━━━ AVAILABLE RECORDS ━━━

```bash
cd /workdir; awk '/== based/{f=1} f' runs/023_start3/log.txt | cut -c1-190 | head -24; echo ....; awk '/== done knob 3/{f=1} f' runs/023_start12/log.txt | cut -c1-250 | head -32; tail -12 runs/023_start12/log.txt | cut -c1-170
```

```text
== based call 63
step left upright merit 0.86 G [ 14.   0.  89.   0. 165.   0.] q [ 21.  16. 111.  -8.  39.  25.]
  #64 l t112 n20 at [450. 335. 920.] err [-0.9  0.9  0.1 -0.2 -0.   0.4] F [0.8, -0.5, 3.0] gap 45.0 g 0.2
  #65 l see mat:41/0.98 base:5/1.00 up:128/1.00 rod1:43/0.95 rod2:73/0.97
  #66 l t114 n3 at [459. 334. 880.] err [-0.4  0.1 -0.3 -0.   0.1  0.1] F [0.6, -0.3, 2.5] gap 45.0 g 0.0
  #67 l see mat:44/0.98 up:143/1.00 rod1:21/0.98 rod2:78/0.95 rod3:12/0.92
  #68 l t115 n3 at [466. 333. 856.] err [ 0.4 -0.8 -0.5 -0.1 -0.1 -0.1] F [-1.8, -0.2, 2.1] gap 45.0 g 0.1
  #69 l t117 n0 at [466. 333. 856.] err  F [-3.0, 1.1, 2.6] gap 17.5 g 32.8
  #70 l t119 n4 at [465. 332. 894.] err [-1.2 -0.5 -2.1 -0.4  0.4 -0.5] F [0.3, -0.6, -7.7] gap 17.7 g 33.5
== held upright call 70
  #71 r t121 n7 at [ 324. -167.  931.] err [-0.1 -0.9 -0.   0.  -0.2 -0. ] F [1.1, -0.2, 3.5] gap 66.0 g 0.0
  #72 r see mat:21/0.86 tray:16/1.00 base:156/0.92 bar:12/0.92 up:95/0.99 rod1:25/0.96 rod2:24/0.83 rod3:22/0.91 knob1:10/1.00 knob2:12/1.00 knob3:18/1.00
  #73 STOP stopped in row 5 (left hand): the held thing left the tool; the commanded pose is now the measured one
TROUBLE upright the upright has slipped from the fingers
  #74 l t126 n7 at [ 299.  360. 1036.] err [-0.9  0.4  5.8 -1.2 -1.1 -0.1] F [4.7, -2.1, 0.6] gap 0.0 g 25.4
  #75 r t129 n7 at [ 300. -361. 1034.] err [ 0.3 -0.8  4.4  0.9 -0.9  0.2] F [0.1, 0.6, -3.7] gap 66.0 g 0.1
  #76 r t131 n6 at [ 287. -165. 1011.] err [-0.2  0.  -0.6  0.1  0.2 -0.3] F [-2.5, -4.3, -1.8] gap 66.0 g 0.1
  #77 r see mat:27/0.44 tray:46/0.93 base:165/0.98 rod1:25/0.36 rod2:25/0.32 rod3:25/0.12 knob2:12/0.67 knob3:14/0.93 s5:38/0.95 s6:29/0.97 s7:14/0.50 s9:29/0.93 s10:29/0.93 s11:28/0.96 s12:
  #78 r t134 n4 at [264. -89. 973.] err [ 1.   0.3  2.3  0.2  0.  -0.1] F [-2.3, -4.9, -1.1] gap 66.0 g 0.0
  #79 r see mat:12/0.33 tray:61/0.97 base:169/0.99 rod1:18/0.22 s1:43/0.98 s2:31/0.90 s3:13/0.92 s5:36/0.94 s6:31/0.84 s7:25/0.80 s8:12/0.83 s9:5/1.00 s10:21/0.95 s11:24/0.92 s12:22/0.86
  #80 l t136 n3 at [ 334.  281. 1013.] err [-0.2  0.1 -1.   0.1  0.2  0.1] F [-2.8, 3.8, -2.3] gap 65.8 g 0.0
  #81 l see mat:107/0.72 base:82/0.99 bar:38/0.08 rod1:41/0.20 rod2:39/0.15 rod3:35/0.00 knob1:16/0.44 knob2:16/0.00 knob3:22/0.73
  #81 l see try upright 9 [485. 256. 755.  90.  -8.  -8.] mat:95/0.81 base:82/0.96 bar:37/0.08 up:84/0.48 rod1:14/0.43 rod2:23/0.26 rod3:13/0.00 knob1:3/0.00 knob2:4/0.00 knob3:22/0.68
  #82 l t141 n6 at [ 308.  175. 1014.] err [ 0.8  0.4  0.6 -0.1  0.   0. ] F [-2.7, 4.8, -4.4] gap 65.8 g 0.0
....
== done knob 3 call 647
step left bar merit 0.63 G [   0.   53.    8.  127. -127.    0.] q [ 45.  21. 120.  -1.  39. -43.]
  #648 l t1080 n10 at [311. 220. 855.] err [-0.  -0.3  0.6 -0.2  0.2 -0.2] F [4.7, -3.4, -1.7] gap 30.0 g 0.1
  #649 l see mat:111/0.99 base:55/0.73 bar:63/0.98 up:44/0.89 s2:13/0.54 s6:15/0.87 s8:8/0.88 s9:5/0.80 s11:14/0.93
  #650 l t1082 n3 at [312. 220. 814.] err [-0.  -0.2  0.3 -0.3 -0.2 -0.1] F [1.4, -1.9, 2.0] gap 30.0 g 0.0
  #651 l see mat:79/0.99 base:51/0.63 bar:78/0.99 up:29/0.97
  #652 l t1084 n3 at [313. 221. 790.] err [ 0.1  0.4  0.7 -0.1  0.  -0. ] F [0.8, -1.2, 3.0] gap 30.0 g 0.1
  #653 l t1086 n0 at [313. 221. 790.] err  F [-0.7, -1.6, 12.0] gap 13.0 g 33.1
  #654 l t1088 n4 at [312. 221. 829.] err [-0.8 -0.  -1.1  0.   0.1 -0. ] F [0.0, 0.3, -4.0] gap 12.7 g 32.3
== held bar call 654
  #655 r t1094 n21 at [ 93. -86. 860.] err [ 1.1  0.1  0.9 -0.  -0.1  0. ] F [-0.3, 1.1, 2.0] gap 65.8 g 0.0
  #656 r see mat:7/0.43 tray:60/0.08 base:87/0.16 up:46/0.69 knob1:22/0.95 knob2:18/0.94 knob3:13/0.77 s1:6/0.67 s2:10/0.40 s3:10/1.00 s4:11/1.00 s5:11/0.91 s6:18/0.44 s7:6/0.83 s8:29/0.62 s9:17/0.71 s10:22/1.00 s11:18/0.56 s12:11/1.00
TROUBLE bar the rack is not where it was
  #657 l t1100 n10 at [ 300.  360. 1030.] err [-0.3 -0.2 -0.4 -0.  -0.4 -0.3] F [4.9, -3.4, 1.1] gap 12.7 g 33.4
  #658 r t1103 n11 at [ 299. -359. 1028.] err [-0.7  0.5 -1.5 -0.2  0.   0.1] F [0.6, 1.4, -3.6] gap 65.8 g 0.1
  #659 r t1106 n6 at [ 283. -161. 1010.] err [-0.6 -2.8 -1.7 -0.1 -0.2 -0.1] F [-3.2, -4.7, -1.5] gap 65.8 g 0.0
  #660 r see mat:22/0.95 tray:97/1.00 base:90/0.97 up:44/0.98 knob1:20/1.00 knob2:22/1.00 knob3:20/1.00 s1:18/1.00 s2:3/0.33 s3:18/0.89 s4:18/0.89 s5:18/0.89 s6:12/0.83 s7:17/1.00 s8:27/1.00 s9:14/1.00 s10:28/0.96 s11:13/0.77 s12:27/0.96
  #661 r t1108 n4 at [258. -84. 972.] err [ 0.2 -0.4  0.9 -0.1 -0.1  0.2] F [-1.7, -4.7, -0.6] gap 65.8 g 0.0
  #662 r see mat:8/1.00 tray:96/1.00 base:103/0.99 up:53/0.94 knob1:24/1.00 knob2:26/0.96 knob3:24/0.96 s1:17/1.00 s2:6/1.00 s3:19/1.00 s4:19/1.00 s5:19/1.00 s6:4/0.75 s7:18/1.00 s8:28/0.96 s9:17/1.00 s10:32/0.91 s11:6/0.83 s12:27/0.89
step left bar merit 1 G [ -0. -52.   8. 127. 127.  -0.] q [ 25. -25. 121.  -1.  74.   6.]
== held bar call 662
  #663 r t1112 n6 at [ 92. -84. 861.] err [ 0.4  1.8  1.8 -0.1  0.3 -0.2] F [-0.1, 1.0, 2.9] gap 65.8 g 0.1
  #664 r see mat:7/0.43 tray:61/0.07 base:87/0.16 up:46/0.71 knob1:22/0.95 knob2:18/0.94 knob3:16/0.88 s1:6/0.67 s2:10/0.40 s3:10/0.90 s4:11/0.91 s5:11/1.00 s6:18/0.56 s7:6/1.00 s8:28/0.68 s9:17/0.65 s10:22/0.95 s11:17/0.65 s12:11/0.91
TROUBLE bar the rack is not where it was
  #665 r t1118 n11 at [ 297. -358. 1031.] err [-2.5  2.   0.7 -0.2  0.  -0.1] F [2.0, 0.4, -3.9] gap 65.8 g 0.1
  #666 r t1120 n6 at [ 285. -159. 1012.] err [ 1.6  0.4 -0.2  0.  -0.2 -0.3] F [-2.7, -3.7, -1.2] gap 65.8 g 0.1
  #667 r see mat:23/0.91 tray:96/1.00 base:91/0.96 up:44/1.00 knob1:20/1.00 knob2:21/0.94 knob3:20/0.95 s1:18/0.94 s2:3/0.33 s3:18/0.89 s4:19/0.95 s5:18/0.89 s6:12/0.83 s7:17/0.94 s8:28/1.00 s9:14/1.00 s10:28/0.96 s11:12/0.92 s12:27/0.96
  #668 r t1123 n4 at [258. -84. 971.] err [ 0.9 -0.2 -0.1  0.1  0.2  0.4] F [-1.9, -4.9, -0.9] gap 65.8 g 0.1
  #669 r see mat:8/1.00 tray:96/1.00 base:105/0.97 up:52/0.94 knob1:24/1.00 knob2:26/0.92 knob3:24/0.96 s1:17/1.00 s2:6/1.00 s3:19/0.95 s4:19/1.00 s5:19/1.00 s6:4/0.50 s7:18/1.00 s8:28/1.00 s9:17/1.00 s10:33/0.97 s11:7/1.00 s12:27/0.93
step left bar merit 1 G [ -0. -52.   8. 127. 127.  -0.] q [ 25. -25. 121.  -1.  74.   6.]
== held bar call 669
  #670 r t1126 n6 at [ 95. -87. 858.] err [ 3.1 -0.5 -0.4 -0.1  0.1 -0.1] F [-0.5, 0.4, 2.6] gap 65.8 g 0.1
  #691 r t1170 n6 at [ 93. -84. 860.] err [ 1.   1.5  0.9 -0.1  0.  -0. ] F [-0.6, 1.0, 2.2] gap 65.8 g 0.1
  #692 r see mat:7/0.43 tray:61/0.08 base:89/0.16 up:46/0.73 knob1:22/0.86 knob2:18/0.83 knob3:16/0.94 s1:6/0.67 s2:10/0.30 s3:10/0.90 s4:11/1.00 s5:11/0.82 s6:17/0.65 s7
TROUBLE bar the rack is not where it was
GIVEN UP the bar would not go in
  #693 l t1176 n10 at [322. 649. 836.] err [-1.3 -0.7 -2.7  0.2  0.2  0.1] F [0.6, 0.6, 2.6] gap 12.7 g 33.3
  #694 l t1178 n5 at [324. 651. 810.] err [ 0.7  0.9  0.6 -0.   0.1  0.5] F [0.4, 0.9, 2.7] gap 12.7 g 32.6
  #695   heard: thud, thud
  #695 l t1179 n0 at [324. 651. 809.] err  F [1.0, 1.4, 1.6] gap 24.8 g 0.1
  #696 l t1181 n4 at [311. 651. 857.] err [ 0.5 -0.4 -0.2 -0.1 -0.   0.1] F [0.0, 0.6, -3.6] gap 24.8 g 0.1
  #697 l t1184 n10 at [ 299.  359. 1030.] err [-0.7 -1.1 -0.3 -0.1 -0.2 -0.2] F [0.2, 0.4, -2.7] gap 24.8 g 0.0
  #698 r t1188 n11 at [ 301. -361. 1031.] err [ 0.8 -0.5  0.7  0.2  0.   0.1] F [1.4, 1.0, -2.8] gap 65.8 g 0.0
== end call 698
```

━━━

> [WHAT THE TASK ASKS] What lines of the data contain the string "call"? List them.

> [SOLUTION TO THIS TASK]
== based call 63
== held upright call 70
== done knob 3 call 647
== held bar call 654
== held bar call 662
== held bar call 669
== end call 698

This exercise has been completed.